Group	Intervention	Description
1	IL2	Interleukin-2 subcutaneous injection days 1-5, on weeks 1 through 3, in four week (28 days) cycles in combination with Zoledronic acid IV on day 1 of every 4 week (28 days) cycle.
1	Zoledronic acid	Interleukin-2 subcutaneous injection days 1-5, on weeks 1 through 3, in four week (28 days) cycles in combination with Zoledronic acid IV on day 1 of every 4 week (28 days) cycle.

Primary Outcome Measures

Name	Time	Method
Number of Subjects With Antitumor Response With Low-dose Interleukin-2 in Combination With Zoledronic Acid	CT scans obtained at baseline, then every 2 cycles	Anti-tumor response was measured per RECIST criteria (V1.0) and assessed by chest/abdomen/pelvis CT: Complete Response (CR), disappearance of all target lessions; Partial Response (PR), \>=30% decrease in the sum of the longest diameter (LD) of target lesions; Stable Response (SD), Neither sufficient shrinkage to qualify for PR nor sufficient increase to qualify for progressive disease, taking as reference the smallest sum LD since the treatment started.

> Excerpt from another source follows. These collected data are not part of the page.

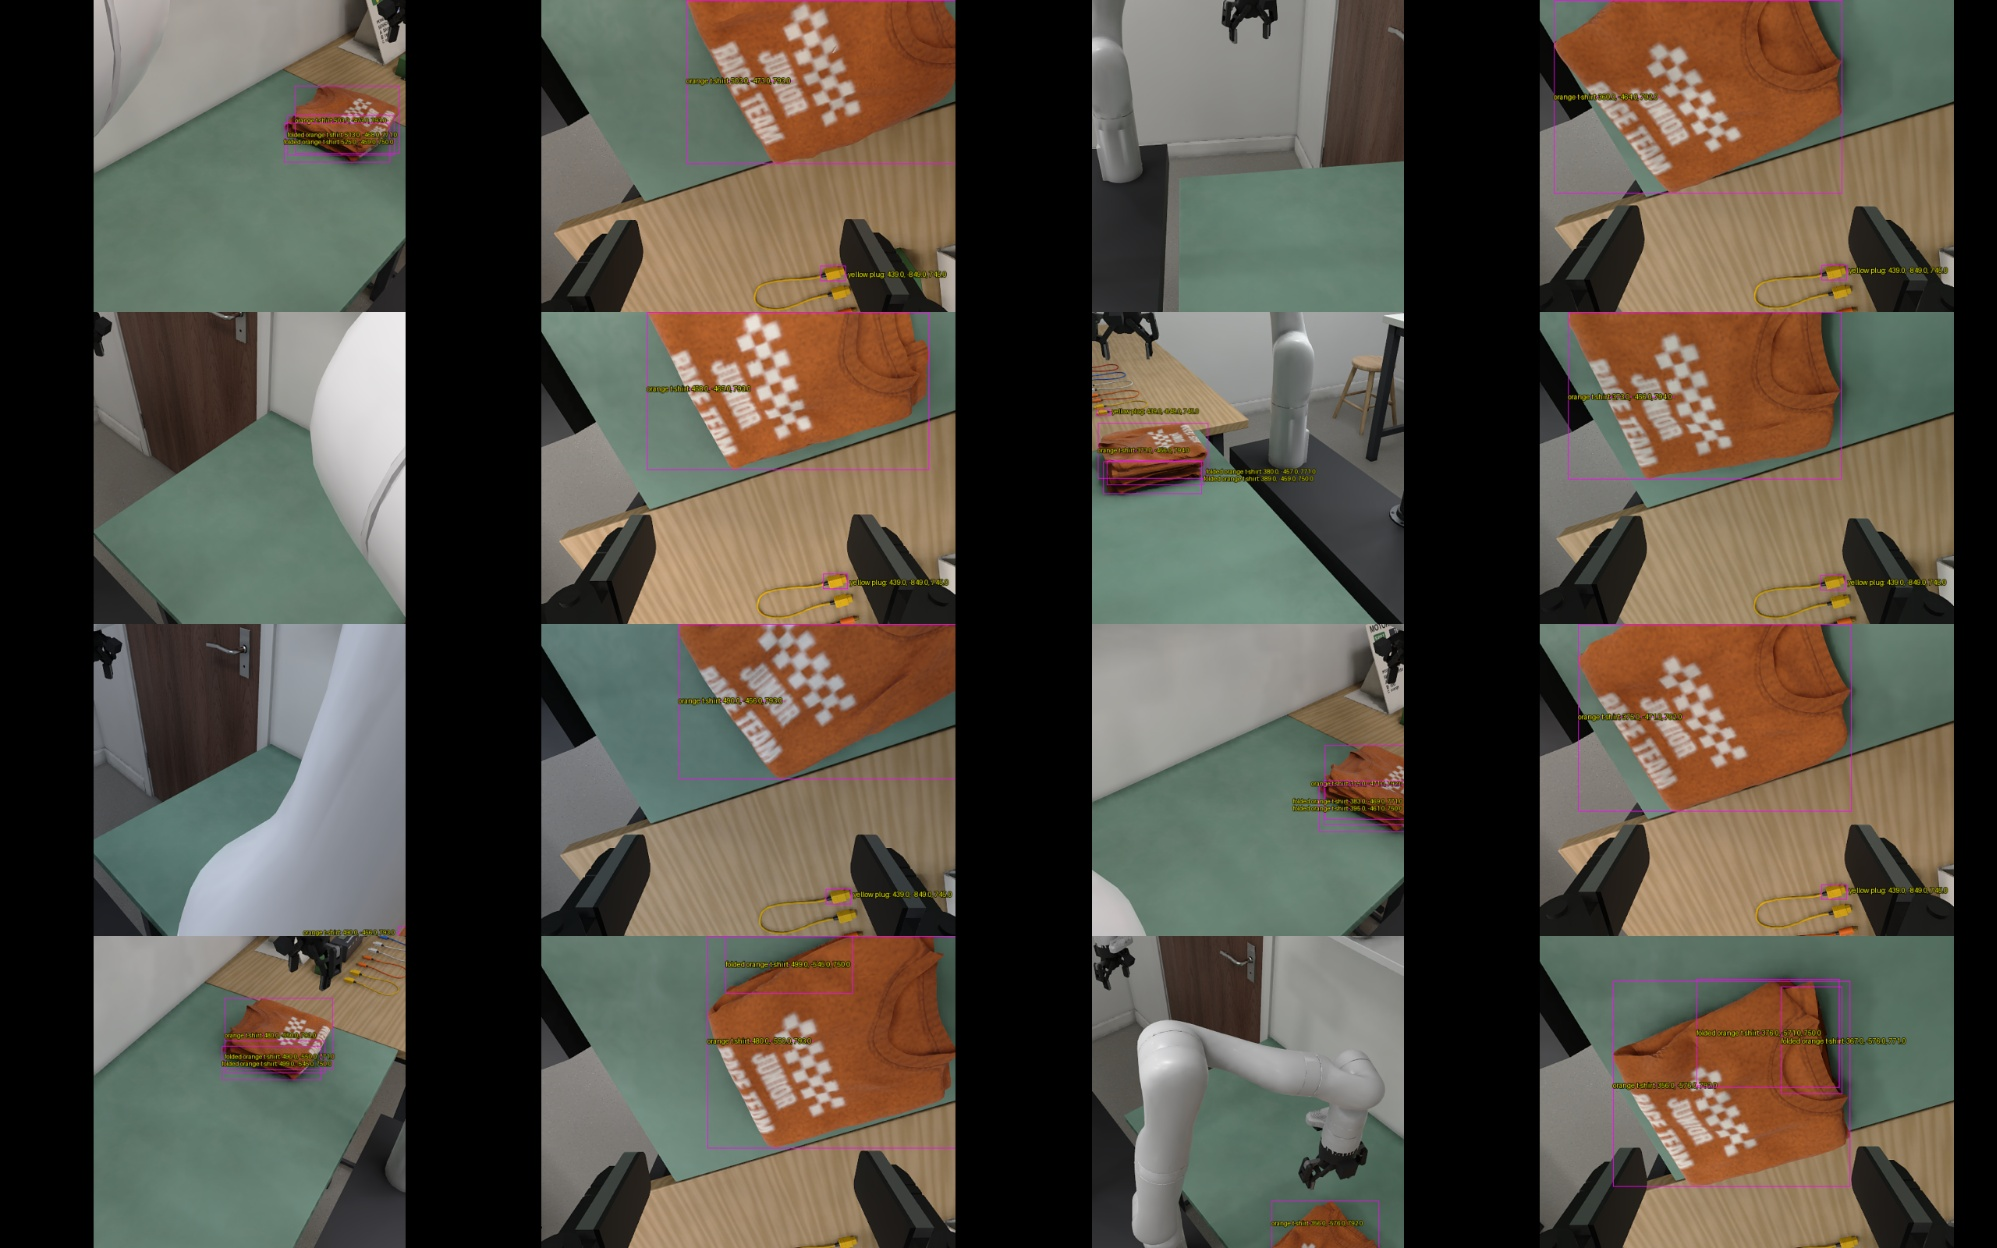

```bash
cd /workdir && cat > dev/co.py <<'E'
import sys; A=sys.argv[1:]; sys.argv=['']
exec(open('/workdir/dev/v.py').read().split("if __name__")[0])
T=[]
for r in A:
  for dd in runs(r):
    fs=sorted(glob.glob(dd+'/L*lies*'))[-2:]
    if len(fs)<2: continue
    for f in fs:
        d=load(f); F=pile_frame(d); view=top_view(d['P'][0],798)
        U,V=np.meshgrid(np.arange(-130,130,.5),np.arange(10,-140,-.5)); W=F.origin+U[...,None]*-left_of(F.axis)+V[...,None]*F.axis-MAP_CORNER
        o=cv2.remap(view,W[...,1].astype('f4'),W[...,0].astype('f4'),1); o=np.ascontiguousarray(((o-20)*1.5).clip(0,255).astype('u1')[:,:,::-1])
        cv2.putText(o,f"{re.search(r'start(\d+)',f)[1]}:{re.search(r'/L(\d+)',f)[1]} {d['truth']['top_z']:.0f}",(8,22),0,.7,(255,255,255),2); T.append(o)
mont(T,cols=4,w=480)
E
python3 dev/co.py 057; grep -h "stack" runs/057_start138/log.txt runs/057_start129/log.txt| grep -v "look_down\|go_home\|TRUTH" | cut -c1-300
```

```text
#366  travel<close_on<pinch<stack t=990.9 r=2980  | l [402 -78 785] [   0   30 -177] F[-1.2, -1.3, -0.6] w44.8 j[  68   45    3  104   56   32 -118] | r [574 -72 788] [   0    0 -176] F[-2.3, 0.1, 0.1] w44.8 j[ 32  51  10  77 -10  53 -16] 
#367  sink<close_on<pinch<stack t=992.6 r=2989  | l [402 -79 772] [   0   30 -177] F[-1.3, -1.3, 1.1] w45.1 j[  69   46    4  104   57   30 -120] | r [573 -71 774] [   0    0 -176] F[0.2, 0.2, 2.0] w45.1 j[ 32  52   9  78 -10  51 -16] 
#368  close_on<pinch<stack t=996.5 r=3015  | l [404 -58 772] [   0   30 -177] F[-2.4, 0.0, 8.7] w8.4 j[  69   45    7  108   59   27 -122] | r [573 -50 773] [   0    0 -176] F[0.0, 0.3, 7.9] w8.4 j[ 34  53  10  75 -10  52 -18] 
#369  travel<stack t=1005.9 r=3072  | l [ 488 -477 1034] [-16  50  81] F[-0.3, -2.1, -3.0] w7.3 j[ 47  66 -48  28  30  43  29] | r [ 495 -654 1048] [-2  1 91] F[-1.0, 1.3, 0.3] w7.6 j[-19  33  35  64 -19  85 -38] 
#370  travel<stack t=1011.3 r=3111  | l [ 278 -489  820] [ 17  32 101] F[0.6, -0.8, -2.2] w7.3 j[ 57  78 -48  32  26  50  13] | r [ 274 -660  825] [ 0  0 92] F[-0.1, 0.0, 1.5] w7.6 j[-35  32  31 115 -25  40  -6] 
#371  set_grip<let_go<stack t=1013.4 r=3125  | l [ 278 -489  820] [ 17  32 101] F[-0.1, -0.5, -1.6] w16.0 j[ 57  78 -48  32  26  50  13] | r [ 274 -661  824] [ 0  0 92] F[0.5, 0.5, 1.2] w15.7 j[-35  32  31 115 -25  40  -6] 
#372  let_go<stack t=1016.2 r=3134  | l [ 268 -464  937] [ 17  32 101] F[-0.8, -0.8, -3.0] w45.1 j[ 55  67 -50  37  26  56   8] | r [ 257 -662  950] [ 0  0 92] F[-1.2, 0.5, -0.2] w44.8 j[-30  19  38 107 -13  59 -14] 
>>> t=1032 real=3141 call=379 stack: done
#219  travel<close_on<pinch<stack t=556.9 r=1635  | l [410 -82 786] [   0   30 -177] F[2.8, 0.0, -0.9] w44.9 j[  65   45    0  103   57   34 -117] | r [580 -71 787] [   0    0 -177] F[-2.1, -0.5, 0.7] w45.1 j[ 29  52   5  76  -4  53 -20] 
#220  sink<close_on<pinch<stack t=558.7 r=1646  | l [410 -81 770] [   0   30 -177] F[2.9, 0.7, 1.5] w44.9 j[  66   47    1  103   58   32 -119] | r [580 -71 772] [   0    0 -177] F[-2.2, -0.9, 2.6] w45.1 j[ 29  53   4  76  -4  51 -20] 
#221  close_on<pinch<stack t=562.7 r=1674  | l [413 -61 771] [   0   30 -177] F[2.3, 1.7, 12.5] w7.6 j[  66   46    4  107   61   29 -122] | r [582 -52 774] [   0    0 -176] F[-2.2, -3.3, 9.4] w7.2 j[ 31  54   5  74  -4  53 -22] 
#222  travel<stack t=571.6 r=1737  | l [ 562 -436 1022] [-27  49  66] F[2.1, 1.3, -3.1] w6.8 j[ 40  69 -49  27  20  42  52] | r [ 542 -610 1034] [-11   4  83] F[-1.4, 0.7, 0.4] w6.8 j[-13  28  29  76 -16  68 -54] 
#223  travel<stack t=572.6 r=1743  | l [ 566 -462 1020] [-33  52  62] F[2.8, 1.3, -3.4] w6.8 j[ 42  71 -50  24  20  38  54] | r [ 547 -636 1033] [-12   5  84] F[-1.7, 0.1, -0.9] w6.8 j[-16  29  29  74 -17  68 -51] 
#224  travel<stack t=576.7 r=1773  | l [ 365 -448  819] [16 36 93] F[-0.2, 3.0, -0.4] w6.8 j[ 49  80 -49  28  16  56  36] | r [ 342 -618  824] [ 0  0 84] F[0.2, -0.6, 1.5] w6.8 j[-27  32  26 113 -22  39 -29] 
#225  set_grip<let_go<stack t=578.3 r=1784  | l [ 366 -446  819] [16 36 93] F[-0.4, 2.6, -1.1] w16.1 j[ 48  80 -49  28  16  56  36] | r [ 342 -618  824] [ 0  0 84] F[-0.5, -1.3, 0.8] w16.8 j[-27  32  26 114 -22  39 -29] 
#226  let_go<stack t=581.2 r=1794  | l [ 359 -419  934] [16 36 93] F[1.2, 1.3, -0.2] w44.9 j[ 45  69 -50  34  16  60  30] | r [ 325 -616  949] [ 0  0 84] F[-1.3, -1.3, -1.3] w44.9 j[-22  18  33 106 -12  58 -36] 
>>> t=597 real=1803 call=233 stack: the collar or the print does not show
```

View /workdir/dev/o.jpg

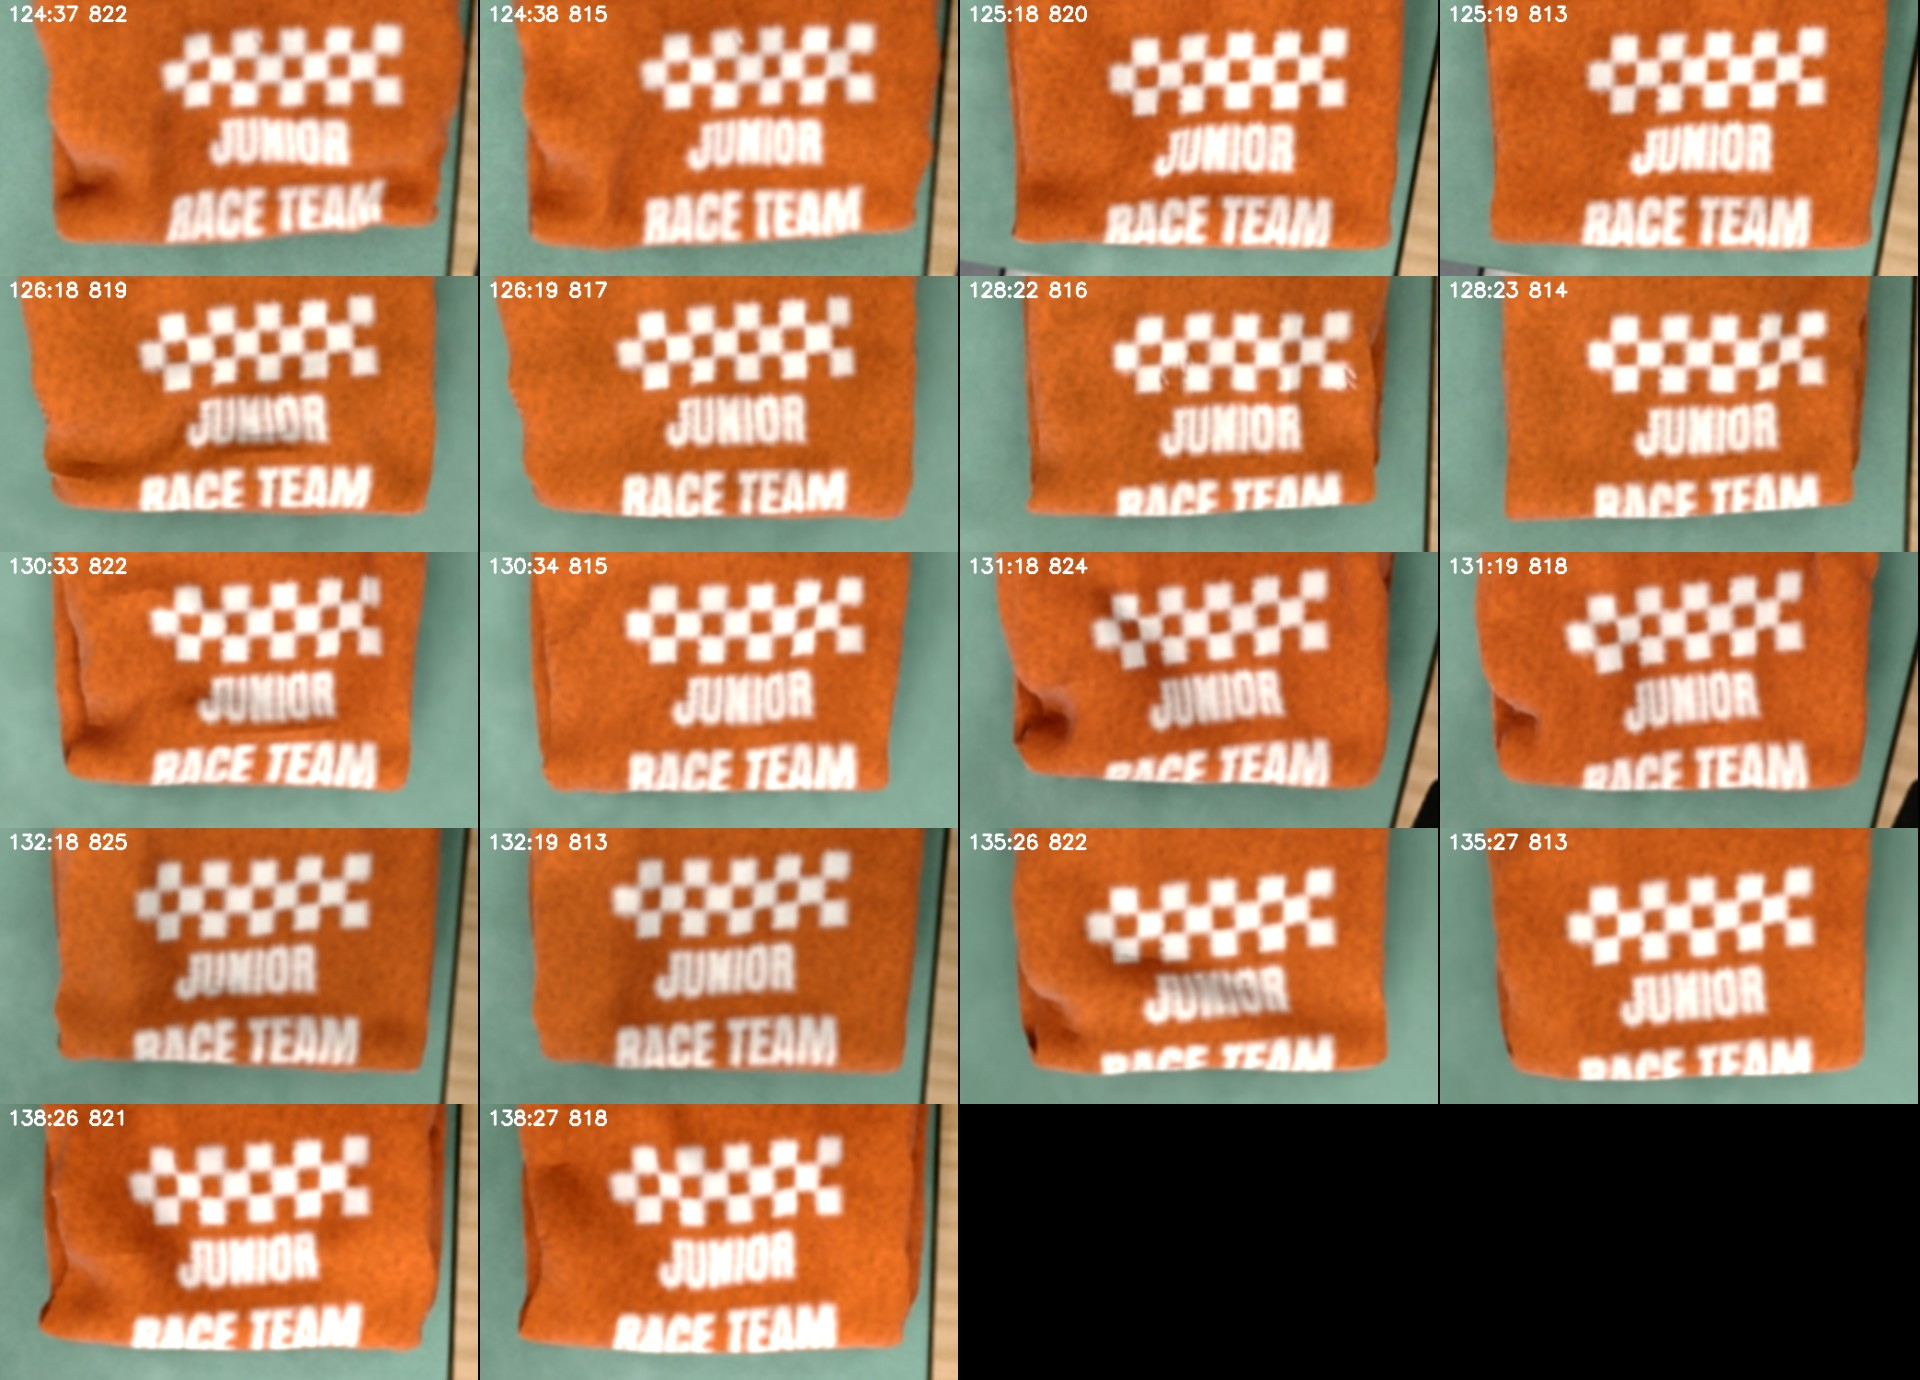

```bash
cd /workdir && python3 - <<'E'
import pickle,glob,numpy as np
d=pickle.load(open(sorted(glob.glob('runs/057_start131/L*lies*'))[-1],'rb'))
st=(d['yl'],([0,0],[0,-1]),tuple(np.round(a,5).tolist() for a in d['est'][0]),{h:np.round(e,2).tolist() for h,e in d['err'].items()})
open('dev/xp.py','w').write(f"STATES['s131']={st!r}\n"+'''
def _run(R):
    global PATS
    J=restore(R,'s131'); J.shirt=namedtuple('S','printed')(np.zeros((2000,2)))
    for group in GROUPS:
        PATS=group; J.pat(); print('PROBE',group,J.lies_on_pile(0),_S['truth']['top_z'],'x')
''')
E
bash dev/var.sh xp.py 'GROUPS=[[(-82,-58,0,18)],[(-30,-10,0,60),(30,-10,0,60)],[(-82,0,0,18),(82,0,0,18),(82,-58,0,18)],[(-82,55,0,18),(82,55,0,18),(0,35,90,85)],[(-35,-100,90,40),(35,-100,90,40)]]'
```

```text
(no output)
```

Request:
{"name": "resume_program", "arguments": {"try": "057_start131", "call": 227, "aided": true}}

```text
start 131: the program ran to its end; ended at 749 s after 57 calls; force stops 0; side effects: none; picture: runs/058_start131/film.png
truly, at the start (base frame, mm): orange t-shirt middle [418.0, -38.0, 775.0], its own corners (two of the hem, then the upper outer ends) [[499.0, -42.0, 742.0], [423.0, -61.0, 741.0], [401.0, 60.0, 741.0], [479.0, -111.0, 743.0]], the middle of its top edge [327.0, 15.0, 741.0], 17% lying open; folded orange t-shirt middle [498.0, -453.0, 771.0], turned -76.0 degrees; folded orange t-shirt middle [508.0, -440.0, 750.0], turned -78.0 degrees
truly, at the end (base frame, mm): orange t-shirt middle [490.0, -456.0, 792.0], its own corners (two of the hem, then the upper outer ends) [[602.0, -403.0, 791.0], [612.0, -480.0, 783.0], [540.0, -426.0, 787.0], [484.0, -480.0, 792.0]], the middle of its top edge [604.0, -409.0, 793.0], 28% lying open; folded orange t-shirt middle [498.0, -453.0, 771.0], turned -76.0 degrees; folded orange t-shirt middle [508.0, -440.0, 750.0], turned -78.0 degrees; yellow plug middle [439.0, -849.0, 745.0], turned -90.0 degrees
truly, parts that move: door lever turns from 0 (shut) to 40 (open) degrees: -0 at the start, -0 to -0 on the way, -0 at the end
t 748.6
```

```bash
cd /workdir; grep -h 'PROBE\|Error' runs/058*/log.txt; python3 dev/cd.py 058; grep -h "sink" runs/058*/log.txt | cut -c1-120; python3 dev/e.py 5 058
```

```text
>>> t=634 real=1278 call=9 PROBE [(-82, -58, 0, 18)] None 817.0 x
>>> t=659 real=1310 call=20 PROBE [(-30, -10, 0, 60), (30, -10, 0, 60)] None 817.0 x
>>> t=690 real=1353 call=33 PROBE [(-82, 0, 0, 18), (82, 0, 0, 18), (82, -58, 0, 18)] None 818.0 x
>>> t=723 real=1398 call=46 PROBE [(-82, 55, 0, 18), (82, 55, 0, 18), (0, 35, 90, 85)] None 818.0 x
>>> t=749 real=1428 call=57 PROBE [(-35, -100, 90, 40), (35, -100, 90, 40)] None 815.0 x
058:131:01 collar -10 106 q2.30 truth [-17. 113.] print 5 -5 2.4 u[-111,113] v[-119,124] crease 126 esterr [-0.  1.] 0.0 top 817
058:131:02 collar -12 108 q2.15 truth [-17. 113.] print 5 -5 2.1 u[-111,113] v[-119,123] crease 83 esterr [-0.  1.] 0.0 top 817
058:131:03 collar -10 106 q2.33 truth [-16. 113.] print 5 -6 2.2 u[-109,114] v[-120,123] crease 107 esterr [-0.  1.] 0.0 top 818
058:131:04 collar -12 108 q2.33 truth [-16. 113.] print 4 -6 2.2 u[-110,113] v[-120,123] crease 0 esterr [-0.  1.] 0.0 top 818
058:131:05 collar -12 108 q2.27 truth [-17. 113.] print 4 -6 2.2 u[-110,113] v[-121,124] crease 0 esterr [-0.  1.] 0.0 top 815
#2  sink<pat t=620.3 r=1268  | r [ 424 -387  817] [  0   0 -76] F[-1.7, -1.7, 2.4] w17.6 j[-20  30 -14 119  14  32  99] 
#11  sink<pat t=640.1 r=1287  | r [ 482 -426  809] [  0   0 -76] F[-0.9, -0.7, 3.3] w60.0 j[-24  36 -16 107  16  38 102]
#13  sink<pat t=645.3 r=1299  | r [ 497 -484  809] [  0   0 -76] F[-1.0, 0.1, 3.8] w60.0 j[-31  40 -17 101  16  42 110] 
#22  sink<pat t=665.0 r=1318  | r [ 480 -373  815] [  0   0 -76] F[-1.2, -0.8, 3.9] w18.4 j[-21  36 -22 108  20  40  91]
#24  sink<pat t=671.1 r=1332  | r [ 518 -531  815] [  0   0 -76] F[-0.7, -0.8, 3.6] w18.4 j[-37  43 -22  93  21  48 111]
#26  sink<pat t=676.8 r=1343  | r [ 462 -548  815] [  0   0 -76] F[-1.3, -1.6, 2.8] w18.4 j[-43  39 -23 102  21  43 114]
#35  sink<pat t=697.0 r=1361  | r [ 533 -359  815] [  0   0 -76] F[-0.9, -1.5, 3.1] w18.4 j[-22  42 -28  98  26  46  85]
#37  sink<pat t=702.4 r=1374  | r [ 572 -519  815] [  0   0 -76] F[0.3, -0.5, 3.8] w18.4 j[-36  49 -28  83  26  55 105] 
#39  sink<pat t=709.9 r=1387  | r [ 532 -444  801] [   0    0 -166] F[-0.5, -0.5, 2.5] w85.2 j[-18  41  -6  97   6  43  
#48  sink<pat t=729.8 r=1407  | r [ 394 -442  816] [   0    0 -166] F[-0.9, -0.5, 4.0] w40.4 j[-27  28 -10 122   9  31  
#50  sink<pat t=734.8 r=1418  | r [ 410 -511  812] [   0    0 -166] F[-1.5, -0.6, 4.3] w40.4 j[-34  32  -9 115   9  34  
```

Secondary Outcome Measures

Name	Time	Method
Number of Participants With Overall Survival and Progression-free Survival at 24 Weeks	Time frame is from study entry until time to disease progression and time to death, up to 50 months	All 12 patients were followed for survival until death. 8 participants who received more than one cycle of treatment and who were considered evaluable for response were followed until time to progression. Disease progression was determined by CT scans of the chest/abdomen/pelvis obtained every 2 cycles and based on RECIST version 1.0. Progression is defined using RECIST (V1.0) at least a 20% increase in the sum of the longest diameter (LD)of target lesions, taking as reference the smallest sum LD recorded since the treatment started or the appearance of one or more new lesions
Number of Participants With Toxicities	Baseline to 30 days after last dose of study treatment	Patients were observed for toxicities. The National Cancer Institute Common Terminology Criteria Version 2.0 was used to categorize and report adverse events.
Number of Participants With Immunologic Responses	baseline to cycle 2 day 8	Blood was collected to analyze T-cell populations from all patients prior to treatment on day 1 of cycles 1 and 2, and days 4 and 8 of cycles 1 and 2. Changes in gamma delta T-cell population and CD3 T-cell populations were reported.